Comme il est courant de parler de simplicité et d'humilité de nos jours , s'en glorifiant ou glorifiant d'autres , qu'ils soient prélats ou simples laics ...je vous propose ceci pour parfaire notre compréhension sur cette vertu ...

il y a bien peu de véritable humilité.
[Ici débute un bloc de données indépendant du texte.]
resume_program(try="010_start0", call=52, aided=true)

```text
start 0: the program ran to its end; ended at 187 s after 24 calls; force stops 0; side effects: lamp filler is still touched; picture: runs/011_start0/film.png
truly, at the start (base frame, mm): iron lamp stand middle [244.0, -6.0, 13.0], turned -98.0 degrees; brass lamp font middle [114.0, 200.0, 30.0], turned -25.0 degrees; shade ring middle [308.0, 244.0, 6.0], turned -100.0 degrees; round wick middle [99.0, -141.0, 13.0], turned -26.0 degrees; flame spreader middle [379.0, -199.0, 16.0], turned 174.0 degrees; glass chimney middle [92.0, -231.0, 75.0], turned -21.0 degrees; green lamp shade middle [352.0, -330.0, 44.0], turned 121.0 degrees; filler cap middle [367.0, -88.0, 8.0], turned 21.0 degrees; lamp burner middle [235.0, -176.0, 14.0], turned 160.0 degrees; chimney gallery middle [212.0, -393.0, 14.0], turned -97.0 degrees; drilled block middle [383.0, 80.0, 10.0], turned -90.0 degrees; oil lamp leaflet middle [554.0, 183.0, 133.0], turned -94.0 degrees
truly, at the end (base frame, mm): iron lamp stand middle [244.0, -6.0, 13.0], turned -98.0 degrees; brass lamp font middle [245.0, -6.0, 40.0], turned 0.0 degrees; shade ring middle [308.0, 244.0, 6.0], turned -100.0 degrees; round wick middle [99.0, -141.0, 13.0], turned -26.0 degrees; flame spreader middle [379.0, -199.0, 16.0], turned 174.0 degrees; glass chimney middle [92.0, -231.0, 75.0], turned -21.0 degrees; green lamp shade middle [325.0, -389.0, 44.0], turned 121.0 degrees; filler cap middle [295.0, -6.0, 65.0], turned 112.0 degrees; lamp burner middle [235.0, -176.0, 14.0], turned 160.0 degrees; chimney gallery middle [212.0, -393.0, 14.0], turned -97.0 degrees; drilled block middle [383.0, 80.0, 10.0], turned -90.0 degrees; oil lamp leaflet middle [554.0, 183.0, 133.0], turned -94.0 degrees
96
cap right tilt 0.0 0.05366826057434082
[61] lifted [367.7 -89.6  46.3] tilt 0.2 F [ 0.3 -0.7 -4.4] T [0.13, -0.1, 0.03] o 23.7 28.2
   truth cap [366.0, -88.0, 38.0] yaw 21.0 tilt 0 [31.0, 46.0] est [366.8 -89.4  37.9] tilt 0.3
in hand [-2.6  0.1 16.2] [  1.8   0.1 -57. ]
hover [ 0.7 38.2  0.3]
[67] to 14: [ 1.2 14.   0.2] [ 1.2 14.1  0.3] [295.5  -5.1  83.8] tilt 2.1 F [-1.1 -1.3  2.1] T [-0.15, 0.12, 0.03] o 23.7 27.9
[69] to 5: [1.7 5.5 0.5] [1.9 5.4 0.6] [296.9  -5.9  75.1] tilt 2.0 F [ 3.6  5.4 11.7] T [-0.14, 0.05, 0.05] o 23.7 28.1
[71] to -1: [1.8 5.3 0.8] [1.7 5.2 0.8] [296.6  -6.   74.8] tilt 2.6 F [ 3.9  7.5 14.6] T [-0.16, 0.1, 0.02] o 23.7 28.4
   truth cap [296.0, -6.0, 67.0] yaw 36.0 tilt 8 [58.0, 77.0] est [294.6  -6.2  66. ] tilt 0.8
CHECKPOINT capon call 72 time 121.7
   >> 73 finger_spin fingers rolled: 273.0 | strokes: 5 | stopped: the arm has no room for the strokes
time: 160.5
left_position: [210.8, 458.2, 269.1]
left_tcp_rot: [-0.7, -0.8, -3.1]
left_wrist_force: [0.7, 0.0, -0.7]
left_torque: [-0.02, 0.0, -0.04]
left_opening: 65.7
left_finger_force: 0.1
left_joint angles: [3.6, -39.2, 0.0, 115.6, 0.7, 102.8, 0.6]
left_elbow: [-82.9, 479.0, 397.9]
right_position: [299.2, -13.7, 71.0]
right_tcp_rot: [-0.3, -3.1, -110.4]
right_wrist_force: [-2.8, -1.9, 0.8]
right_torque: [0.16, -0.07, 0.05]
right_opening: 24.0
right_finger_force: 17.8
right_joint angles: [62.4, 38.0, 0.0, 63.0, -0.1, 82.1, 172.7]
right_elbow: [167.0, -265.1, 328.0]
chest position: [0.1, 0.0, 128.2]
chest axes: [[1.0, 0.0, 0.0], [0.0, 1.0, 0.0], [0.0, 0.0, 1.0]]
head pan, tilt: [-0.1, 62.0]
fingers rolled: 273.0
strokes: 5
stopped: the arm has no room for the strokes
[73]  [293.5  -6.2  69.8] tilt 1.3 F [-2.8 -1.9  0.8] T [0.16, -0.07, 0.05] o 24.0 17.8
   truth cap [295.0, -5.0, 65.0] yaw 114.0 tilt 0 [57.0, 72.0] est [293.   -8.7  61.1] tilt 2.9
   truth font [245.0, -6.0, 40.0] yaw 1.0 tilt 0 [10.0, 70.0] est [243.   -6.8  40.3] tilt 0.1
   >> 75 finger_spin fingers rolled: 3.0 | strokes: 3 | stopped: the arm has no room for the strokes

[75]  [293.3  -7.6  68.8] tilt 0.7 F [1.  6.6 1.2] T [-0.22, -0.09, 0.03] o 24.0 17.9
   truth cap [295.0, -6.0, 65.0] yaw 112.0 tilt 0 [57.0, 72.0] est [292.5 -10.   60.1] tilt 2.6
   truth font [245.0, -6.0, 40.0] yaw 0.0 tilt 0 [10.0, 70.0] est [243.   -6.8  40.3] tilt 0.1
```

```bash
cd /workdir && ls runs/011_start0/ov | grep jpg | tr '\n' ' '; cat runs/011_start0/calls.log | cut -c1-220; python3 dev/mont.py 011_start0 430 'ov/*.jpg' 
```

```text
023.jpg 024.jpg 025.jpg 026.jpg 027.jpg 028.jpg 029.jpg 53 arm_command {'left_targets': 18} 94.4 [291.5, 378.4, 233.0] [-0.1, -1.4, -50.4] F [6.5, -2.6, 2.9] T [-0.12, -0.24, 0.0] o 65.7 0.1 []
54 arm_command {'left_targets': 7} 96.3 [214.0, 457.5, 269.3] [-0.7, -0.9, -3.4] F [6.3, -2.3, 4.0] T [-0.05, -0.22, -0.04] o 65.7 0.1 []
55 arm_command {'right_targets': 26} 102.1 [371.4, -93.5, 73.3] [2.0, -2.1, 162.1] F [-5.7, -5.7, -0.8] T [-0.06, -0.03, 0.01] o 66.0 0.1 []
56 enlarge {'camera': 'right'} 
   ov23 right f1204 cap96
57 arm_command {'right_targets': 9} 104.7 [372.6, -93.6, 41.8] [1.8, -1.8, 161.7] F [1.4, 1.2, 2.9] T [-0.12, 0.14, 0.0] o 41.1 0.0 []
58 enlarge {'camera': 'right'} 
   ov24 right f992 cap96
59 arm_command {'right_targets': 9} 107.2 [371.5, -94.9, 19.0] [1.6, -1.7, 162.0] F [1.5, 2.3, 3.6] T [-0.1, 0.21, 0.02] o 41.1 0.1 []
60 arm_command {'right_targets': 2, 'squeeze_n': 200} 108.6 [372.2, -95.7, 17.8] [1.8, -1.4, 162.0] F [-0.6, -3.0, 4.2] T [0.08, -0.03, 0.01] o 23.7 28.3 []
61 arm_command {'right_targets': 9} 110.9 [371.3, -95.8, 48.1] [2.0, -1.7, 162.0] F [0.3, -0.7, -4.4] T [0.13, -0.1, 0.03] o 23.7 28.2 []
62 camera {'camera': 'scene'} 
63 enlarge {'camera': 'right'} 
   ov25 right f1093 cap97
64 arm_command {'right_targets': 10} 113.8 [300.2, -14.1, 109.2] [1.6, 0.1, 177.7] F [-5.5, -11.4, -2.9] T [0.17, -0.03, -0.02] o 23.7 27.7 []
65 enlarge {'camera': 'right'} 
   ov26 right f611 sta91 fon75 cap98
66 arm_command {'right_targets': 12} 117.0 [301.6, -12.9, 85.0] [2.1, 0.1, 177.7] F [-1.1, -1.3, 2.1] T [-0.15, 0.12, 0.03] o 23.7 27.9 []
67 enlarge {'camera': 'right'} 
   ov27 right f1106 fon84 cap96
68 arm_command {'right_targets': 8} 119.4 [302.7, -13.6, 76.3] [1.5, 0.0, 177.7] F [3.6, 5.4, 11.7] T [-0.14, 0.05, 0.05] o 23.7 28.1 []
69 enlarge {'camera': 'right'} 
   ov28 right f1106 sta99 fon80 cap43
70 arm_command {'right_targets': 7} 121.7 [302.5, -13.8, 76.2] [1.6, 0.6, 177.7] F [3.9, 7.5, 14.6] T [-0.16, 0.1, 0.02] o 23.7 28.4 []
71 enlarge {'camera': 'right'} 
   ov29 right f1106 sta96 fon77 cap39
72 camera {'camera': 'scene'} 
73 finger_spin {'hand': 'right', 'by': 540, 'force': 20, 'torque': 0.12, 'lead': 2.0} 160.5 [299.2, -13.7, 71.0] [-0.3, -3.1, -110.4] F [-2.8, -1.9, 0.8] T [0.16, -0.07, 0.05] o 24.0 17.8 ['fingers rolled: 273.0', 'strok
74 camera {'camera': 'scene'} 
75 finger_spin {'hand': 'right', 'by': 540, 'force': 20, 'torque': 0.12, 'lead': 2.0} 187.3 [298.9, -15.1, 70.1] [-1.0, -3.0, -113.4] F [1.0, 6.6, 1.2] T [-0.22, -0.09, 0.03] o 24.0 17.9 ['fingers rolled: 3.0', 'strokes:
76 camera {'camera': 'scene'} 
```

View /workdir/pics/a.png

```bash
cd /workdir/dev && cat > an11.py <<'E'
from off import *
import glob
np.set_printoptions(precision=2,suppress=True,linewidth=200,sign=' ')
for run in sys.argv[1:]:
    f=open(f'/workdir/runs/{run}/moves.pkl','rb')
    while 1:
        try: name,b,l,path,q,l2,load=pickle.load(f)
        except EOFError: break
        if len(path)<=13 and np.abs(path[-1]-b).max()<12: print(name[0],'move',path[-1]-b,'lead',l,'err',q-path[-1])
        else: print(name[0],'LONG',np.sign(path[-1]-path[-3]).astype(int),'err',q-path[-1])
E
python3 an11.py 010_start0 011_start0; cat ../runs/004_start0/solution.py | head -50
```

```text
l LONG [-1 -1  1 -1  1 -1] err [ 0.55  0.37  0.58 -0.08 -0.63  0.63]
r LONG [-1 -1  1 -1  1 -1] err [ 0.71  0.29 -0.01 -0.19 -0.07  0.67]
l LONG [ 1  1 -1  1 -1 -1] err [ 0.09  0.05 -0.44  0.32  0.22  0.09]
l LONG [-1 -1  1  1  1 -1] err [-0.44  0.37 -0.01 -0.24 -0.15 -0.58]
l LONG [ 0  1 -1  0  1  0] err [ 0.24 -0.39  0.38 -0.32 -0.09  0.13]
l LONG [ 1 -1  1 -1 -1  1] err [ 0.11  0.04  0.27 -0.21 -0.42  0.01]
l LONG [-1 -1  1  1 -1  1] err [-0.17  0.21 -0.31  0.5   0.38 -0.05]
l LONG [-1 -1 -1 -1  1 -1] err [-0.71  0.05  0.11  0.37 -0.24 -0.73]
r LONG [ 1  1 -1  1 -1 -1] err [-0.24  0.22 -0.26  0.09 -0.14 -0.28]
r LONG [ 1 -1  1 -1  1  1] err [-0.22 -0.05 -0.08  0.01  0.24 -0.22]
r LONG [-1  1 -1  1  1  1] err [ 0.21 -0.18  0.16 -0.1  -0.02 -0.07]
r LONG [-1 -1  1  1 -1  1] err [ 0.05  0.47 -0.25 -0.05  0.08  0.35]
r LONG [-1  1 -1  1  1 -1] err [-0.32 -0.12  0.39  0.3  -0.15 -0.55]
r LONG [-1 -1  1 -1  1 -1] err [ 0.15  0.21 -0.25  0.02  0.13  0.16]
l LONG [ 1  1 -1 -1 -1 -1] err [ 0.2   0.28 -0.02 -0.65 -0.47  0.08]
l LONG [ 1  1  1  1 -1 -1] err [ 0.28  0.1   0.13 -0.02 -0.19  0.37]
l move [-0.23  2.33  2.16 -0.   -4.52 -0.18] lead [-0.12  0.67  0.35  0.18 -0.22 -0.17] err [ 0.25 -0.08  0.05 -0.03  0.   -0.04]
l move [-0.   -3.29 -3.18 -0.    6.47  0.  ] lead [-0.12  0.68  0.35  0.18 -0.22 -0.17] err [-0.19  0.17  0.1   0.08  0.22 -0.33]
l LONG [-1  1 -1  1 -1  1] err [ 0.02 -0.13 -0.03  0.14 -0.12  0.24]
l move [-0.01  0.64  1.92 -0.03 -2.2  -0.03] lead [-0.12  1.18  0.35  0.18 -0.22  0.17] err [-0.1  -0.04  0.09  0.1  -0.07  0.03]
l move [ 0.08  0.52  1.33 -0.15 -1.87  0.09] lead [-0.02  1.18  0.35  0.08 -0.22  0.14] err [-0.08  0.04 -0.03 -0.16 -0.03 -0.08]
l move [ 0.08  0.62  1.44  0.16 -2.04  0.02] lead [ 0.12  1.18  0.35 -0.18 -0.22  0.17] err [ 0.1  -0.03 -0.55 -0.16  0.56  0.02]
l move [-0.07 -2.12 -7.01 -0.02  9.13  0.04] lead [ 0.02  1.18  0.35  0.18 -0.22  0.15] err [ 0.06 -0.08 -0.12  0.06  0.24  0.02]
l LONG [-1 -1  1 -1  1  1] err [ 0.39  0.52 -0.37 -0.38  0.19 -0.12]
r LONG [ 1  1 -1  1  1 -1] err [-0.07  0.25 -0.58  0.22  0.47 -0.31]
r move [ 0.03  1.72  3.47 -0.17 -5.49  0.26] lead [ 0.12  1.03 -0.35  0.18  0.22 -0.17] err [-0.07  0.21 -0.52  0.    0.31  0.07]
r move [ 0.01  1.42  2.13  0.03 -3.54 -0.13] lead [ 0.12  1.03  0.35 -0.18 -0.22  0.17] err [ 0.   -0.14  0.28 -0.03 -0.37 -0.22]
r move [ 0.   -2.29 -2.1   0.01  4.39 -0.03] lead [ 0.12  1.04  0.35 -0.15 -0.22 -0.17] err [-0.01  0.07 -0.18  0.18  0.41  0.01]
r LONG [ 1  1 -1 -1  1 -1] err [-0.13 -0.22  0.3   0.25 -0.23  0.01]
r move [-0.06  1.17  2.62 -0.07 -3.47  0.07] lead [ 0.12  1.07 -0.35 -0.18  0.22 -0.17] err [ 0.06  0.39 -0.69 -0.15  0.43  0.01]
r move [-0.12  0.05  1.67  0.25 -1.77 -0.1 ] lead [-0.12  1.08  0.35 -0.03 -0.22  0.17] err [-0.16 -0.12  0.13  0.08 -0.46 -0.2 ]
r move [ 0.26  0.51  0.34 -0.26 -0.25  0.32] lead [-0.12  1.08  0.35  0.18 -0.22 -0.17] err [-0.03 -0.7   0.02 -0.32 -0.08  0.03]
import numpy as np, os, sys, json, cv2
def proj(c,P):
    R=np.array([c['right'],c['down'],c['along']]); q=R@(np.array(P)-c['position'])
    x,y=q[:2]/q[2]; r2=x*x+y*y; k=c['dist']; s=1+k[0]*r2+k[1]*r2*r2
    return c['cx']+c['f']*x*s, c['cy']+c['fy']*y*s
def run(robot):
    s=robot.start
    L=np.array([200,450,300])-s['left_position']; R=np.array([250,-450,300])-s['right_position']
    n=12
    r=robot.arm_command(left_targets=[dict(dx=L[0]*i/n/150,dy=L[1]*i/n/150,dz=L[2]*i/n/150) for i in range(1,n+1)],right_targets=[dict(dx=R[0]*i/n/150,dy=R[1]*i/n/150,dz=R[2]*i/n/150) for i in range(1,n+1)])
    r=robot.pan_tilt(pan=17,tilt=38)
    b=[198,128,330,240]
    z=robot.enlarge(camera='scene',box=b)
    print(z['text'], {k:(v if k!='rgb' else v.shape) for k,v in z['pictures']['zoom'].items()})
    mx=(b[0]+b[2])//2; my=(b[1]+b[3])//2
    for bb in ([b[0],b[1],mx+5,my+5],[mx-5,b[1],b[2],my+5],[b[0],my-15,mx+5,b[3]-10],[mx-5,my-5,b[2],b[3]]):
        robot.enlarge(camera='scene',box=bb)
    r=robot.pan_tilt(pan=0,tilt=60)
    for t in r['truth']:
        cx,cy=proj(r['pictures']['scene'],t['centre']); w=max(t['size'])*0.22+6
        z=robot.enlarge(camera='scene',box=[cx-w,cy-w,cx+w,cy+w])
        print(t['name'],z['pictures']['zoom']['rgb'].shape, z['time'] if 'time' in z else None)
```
Hélas ! combien en est-il qui, tant qu'on les flatte, qu'on les loue, ou du moins, qu'on parait les estimer, sont tout de feu pour les pratiques de la piété, ils donneraient tout et se dépouilleraient de tout ; mais un petit reproche, un air d'indifférence leur jette l'amertume dans le cœur, les tourmente, leur arrache des larmes, leur fait prendre mauvaise humeur, leur fait faire mille jugements téméraires, pensant qu'on les traite indignement, qu'on ne le ferait pas à un autre. Hélas ! que cette belle, vertu est rare parmi les chrétiens de nos jours ! que de vertus qui n'ont que l'apparence et qui, au premier coup, sont emportées !

Mais en quoi consiste l'humilité ? – Le voici :

je vous dirai d'abord qu'il y a deux sortes d'humilité, l'une intérieure et l'autre extérieure.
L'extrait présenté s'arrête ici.